In an area like the Mahoning Valley, there’s a playbook for events like the Lordstown closure.
Things didn’t look good for the plant in the late 1990s. General Motors flirted with bankruptcy at the beginning of the decade. The van plant closed in 1992. Local political and union leaders embarked on a “Bring it Home” campaign for General Motors to continue building cars at Lordstown, first the Chevrolet Cobalt and then the Cruze. The plant’s been on borrowed time since. For awhile, rising gas prices kept up demand for the smaller vehicles; three shifts employed a total of around 4,500 people. Then the Great Recession hit, forcing GM into bankruptcy.
The recession also dropped gas prices below $2 per gallon, further sinking demand for smaller cars. Third shift was eliminated, then second. By the time GM announced this week that it would discontinue production of the Cruze, there were fewer than 1,500 employees still working at Lordstown—a third of the number of workers there when it opened more than half a century earlier, and a mere sliver of the 12,000 who worked it in the ’70s.
More than 40 years after Black Monday, the Mahoning Valley hasn’t recovered. It’s shrunk drastically, even compared to other regions in the Rust Belt. An area that once boasted one of the highest home ownership rates in the country has recently been searching for funds to tear down abandoned houses; Youngstown City Schools, one of the poorest districts in Ohio, has been taken over by the state.
Last year, Donald Trump held a rally in Youngstown at the Covelli Centre, an arena built on the site of a former steel mill. “Don’t move, don’t sell your house,” he told a crowd of residents. “We’re going to fill up those factories or rip them down and build new ones.” He had made promises like this before, and a lot of people in the Mahoning Valley, long a Democratic stronghold, believed him; despite warnings from union officials, he carried Trumbull County in the 2016 election, and narrowly missed carrying Mahoning County as well. But he has become just one more in a long line of politicians and businessmen who promised more than they could ever deliver.

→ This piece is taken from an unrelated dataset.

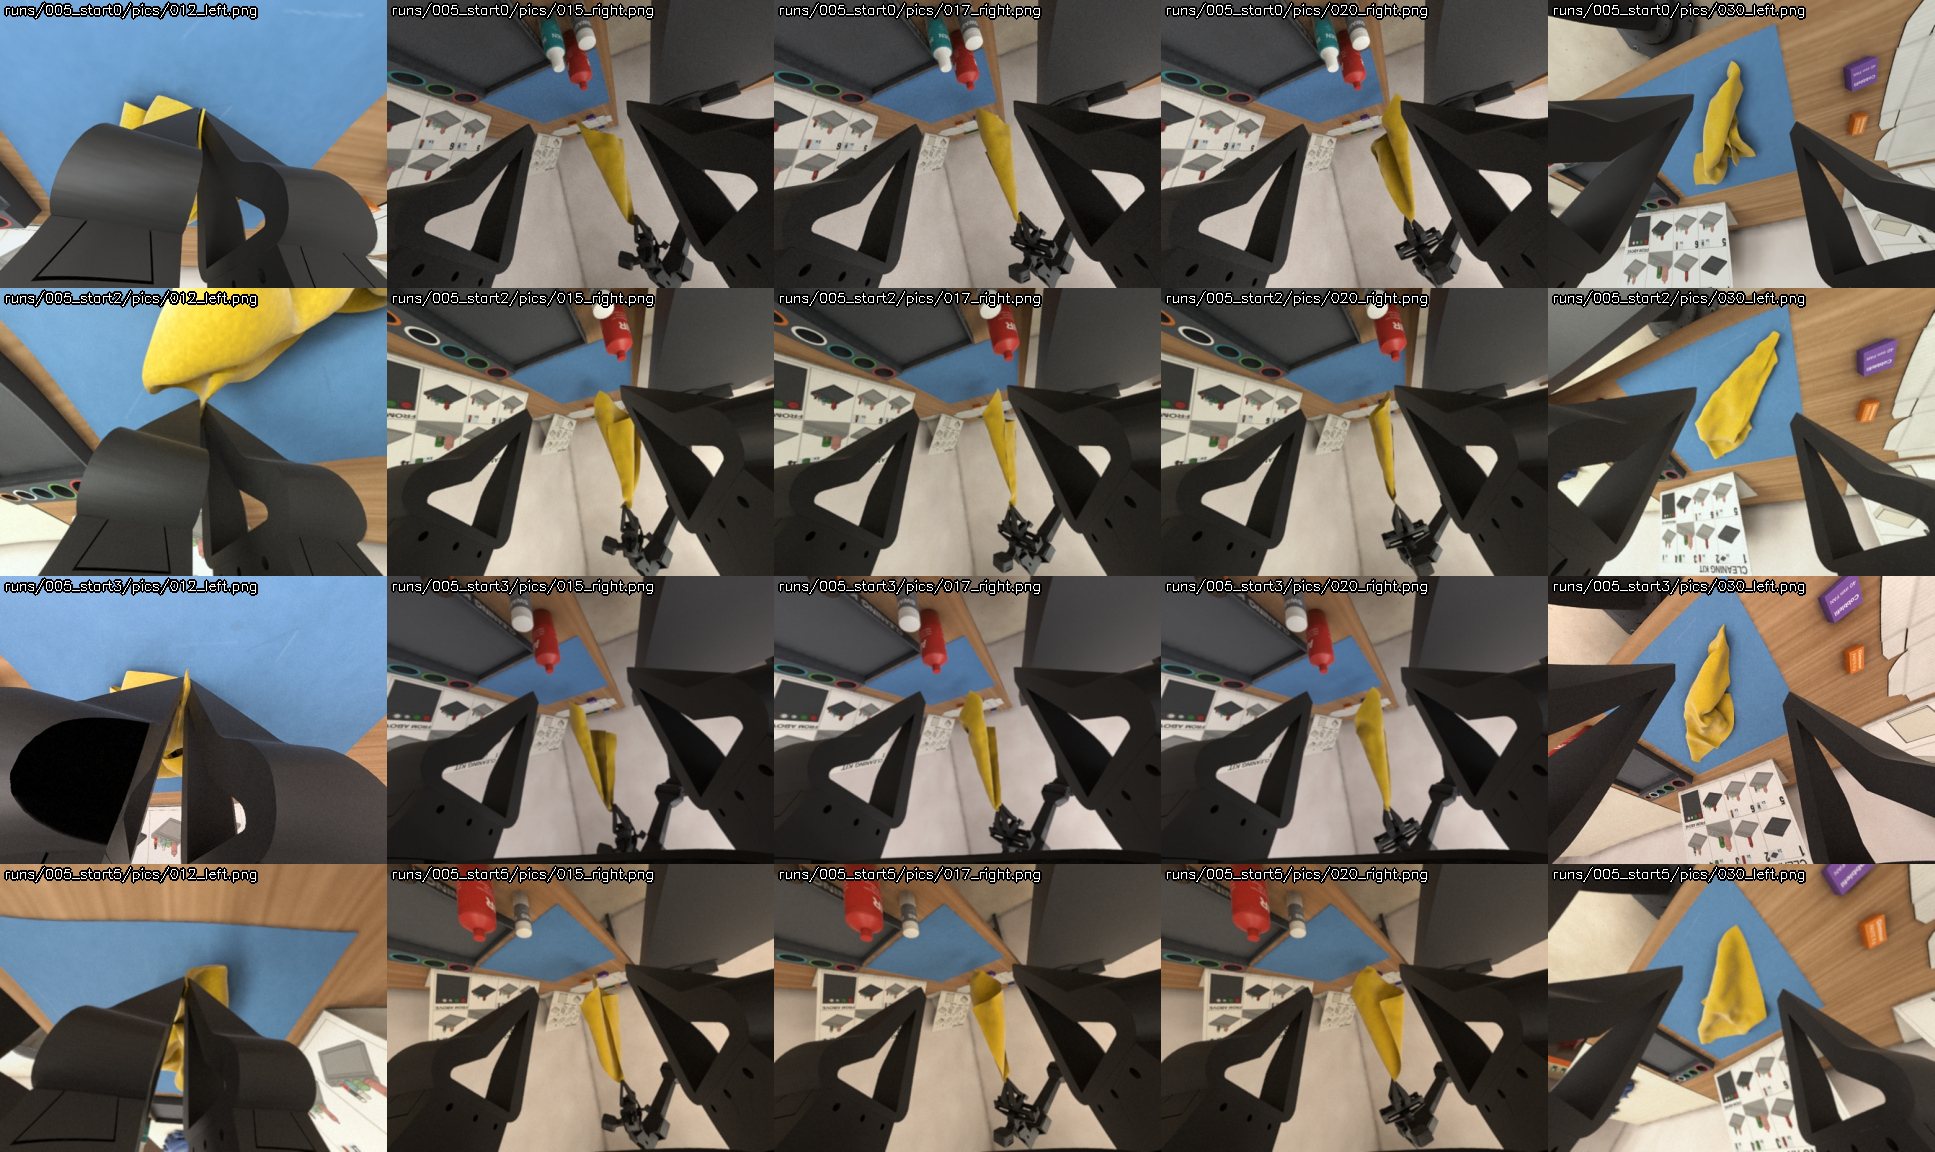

Trump didn’t kill the Lordstown plant—decades of decline had weakened it to the point of breaking—but his administration’s policies ultimately made the final decision easier for GM. Tariffs ate into the company’s profits, and, all things being equal, a bigger car makes more profits than a smaller one. Trump’s administration also froze fuel efficiency standards, which took away the incentive to produce smaller cars.
In an area like the Mahoning Valley, there’s a playbook for events like the Lordstown closure: It will start with entreaties to General Motors for another product in Lordstown; maybe the plant won’t shut down permanently. If it does, people with the economic wherewithal will leave; those who don’t—or who feel a sense of obligation to family or the Valley itself—will stay. The places immediately around the plant, where people would go for a cup of coffee on the way in or a beer on the way out, will close up, or at least find it harder to make a go of it—as will the rest of the town. The “unallocation” of the Lordstown plant isn’t the body blow Black Monday was, but for those of us with ties to the region, it makes optimism—already in short supply—even harder to come by.